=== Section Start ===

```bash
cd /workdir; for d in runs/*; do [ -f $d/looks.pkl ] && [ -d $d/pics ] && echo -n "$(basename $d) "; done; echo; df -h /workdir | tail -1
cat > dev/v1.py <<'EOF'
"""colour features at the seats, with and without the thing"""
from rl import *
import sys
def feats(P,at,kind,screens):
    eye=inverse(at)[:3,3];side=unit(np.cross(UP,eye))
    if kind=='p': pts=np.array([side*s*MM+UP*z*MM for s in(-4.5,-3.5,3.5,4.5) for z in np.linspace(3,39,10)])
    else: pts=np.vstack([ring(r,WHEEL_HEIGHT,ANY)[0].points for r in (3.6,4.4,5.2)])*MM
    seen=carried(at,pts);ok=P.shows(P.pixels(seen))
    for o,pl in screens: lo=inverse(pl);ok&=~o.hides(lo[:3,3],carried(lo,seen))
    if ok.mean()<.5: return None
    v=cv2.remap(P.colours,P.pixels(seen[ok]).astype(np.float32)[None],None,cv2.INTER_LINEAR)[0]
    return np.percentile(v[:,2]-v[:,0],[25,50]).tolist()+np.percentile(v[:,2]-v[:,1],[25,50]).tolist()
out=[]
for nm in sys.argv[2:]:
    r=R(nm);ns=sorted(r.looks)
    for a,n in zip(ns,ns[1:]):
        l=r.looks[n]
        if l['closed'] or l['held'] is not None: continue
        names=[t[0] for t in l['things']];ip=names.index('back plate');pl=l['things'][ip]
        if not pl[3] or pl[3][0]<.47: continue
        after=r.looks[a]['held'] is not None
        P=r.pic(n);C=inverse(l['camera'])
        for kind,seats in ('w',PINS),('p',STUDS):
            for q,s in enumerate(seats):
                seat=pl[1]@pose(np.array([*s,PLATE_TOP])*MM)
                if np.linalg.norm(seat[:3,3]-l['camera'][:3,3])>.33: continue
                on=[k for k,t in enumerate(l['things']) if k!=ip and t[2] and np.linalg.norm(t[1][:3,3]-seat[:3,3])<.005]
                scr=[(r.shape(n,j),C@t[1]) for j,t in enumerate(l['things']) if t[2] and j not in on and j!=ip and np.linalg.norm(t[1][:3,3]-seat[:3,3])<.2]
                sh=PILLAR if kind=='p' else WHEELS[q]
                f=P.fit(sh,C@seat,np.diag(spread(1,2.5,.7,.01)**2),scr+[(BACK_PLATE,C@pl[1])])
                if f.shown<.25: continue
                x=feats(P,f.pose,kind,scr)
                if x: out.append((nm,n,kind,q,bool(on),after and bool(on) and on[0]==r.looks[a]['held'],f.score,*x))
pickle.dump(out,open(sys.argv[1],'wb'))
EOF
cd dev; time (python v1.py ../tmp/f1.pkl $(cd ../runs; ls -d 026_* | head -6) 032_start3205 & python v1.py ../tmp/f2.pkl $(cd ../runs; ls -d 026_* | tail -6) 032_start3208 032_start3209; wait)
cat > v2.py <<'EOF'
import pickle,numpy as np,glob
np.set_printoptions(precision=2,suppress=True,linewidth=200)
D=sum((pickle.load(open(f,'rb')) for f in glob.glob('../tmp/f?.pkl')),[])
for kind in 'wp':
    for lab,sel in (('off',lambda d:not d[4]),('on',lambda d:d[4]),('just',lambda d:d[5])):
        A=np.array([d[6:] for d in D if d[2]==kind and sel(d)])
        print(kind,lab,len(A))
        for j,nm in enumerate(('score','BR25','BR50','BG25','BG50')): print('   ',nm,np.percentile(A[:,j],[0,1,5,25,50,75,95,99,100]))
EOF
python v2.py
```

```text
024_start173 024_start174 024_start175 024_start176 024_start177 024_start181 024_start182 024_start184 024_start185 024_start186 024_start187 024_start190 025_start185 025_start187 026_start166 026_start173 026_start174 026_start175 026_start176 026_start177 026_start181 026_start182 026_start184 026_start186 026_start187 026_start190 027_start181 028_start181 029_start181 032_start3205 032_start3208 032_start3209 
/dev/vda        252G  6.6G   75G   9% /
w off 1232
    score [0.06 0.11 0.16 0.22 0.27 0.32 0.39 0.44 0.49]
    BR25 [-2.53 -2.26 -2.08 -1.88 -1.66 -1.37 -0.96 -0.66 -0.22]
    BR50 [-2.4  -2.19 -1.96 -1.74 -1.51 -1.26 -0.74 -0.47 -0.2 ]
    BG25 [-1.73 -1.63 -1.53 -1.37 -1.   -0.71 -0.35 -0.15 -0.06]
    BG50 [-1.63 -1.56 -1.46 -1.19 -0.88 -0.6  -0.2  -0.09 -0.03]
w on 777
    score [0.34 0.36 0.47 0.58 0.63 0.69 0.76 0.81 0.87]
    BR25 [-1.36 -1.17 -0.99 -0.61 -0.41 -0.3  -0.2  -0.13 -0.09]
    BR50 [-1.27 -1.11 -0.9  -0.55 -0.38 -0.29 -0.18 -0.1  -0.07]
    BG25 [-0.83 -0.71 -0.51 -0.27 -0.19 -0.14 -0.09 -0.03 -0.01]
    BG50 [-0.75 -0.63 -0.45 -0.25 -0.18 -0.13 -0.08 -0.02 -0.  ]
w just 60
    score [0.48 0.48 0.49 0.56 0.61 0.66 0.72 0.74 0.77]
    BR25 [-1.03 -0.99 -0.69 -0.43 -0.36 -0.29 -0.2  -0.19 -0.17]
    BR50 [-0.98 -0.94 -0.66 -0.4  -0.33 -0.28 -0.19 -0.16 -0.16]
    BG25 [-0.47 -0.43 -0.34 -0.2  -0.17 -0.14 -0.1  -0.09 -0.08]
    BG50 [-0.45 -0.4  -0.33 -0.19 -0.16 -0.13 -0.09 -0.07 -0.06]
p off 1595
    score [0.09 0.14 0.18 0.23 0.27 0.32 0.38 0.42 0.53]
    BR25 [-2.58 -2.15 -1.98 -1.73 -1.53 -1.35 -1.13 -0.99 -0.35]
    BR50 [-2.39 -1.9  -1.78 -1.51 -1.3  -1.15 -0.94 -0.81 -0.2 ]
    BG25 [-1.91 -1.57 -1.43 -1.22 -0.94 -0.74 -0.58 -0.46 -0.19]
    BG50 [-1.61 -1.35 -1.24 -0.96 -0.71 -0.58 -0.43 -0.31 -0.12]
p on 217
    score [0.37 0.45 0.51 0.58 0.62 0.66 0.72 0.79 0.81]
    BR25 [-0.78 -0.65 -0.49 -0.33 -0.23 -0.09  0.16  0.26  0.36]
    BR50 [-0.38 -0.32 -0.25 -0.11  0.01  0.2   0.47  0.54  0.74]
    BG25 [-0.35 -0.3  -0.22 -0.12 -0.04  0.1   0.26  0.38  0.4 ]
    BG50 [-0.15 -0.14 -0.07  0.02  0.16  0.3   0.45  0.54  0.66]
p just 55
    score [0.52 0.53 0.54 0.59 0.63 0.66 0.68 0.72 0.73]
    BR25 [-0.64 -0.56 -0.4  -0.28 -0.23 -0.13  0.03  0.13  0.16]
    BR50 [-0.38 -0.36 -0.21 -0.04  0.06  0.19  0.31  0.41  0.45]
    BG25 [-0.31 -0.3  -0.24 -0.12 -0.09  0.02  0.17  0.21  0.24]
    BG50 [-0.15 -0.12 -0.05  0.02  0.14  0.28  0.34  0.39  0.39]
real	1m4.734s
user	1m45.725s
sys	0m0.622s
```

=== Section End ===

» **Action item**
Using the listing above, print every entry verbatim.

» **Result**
```bash
cd /workdir; for d in runs/*; do [ -f $d/looks.pkl ] && [ -d $d/pics ] && echo -n "$(basename $d) "; done; echo; df -h /workdir | tail -1
cat > dev/v1.py <<'EOF'
"""colour features at the seats, with and without the thing"""
from rl import *
import sys
def feats(P,at,kind,screens):
    eye=inverse(at)[:3,3];side=unit(np.cross(UP,eye))
    if kind=='p': pts=np.array([side*s*MM+UP*z*MM for s in(-4.5,-3.5,3.5,4.5) for z in np.linspace(3,39,10)])
    else: pts=np.vstack([ring(r,WHEEL_HEIGHT,ANY)[0].points for r in (3.6,4.4,5.2)])*MM
    seen=carried(at,pts);ok=P.shows(P.pixels(seen))
    for o,pl in screens: lo=inverse(pl);ok&=~o.hides(lo[:3,3],carried(lo,seen))
    if ok.mean()<.5: return None
    v=cv2.remap(P.colours,P.pixels(seen[ok]).astype(np.float32)[None],None,cv2.INTER_LINEAR)[0]
    return np.percentile(v[:,2]-v[:,0],[25,50]).tolist()+np.percentile(v[:,2]-v[:,1],[25,50]).tolist()
out=[]
for nm in sys.argv[2:]:
    r=R(nm);ns=sorted(r.looks)
    for a,n in zip(ns,ns[1:]):
        l=r.looks[n]
        if l['closed'] or l['held'] is not None: continue
        names=[t[0] for t in l['things']];ip=names.index('back plate');pl=l['things'][ip]
        if not pl[3] or pl[3][0]<.47: continue
        after=r.looks[a]['held'] is not None
        P=r.pic(n);C=inverse(l['camera'])
        for kind,seats in ('w',PINS),('p',STUDS):
            for q,s in enumerate(seats):
                seat=pl[1]@pose(np.array([*s,PLATE_TOP])*MM)
                if np.linalg.norm(seat[:3,3]-l['camera'][:3,3])>.33: continue
                on=[k for k,t in enumerate(l['things']) if k!=ip and t[2] and np.linalg.norm(t[1][:3,3]-seat[:3,3])<.005]
                scr=[(r.shape(n,j),C@t[1]) for j,t in enumerate(l['things']) if t[2] and j not in on and j!=ip and np.linalg.norm(t[1][:3,3]-seat[:3,3])<.2]
                sh=PILLAR if kind=='p' else WHEELS[q]
                f=P.fit(sh,C@seat,np.diag(spread(1,2.5,.7,.01)**2),scr+[(BACK_PLATE,C@pl[1])])
                if f.shown<.25: continue
                x=feats(P,f.pose,kind,scr)
                if x: out.append((nm,n,kind,q,bool(on),after and bool(on) and on[0]==r.looks[a]['held'],f.score,*x))
pickle.dump(out,open(sys.argv[1],'wb'))
EOF
cd dev; time (python v1.py ../tmp/f1.pkl $(cd ../runs; ls -d 026_* | head -6) 032_start3205 & python v1.py ../tmp/f2.pkl $(cd ../runs; ls -d 026_* | tail -6) 032_start3208 032_start3209; wait)
cat > v2.py <<'EOF'
import pickle,numpy as np,glob
np.set_printoptions(precision=2,suppress=True,linewidth=200)
D=sum((pickle.load(open(f,'rb')) for f in glob.glob('../tmp/f?.pkl')),[])
for kind in 'wp':
    for lab,sel in (('off',lambda d:not d[4]),('on',lambda d:d[4]),('just',lambda d:d[5])):
        A=np.array([d[6:] for d in D if d[2]==kind and sel(d)])
        print(kind,lab,len(A))
        for j,nm in enumerate(('score','BR25','BR50','BG25','BG50')): print('   ',nm,np.percentile(A[:,j],[0,1,5,25,50,75,95,99,100]))
EOF
python v2.py
```

```text
024_start173 024_start174 024_start175 024_start176 024_start177 024_start181 024_start182 024_start184 024_start185 024_start186 024_start187 024_start190 025_start185 025_start187 026_start166 026_start173 026_start174 026_start175 026_start176 026_start177 026_start181 026_start182 026_start184 026_start186 026_start187 026_start190 027_start181 028_start181 029_start181 032_start3205 032_start3208 032_start3209 
/dev/vda        252G  6.6G   75G   9% /
w off 1232
    score [0.06 0.11 0.16 0.22 0.27 0.32 0.39 0.44 0.49]
    BR25 [-2.53 -2.26 -2.08 -1.88 -1.66 -1.37 -0.96 -0.66 -0.22]
    BR50 [-2.4  -2.19 -1.96 -1.74 -1.51 -1.26 -0.74 -0.47 -0.2 ]
    BG25 [-1.73 -1.63 -1.53 -1.37 -1.   -0.71 -0.35 -0.15 -0.06]
    BG50 [-1.63 -1.56 -1.46 -1.19 -0.88 -0.6  -0.2  -0.09 -0.03]
w on 777
    score [0.34 0.36 0.47 0.58 0.63 0.69 0.76 0.81 0.87]
    BR25 [-1.36 -1.17 -0.99 -0.61 -0.41 -0.3  -0.2  -0.13 -0.09]
    BR50 [-1.27 -1.11 -0.9  -0.55 -0.38 -0.29 -0.18 -0.1  -0.07]
    BG25 [-0.83 -0.71 -0.51 -0.27 -0.19 -0.14 -0.09 -0.03 -0.01]
    BG50 [-0.75 -0.63 -0.45 -0.25 -0.18 -0.13 -0.08 -0.02 -0.  ]
w just 60
    score [0.48 0.48 0.49 0.56 0.61 0.66 0.72 0.74 0.77]
    BR25 [-1.03 -0.99 -0.69 -0.43 -0.36 -0.29 -0.2  -0.19 -0.17]
    BR50 [-0.98 -0.94 -0.66 -0.4  -0.33 -0.28 -0.19 -0.16 -0.16]
    BG25 [-0.47 -0.43 -0.34 -0.2  -0.17 -0.14 -0.1  -0.09 -0.08]
    BG50 [-0.45 -0.4  -0.33 -0.19 -0.16 -0.13 -0.09 -0.07 -0.06]
p off 1595
    score [0.09 0.14 0.18 0.23 0.27 0.32 0.38 0.42 0.53]
    BR25 [-2.58 -2.15 -1.98 -1.73 -1.53 -1.35 -1.13 -0.99 -0.35]
    BR50 [-2.39 -1.9  -1.78 -1.51 -1.3  -1.15 -0.94 -0.81 -0.2 ]
    BG25 [-1.91 -1.57 -1.43 -1.22 -0.94 -0.74 -0.58 -0.46 -0.19]
    BG50 [-1.61 -1.35 -1.24 -0.96 -0.71 -0.58 -0.43 -0.31 -0.12]
p on 217
    score [0.37 0.45 0.51 0.58 0.62 0.66 0.72 0.79 0.81]
    BR25 [-0.78 -0.65 -0.49 -0.33 -0.23 -0.09  0.16  0.26  0.36]
    BR50 [-0.38 -0.32 -0.25 -0.11  0.01  0.2   0.47  0.54  0.74]
    BG25 [-0.35 -0.3  -0.22 -0.12 -0.04  0.1   0.26  0.38  0.4 ]
    BG50 [-0.15 -0.14 -0.07  0.02  0.16  0.3   0.45  0.54  0.66]
p just 55
    score [0.52 0.53 0.54 0.59 0.63 0.66 0.68 0.72 0.73]
    BR25 [-0.64 -0.56 -0.4  -0.28 -0.23 -0.13  0.03  0.13  0.16]
    BR50 [-0.38 -0.36 -0.21 -0.04  0.06  0.19  0.31  0.41  0.45]
    BG25 [-0.31 -0.3  -0.24 -0.12 -0.09  0.02  0.17  0.21  0.24]
    BG50 [-0.15 -0.12 -0.05  0.02  0.14  0.28  0.34  0.39  0.39]
real	1m4.734s
user	1m45.725s
sys	0m0.622s
```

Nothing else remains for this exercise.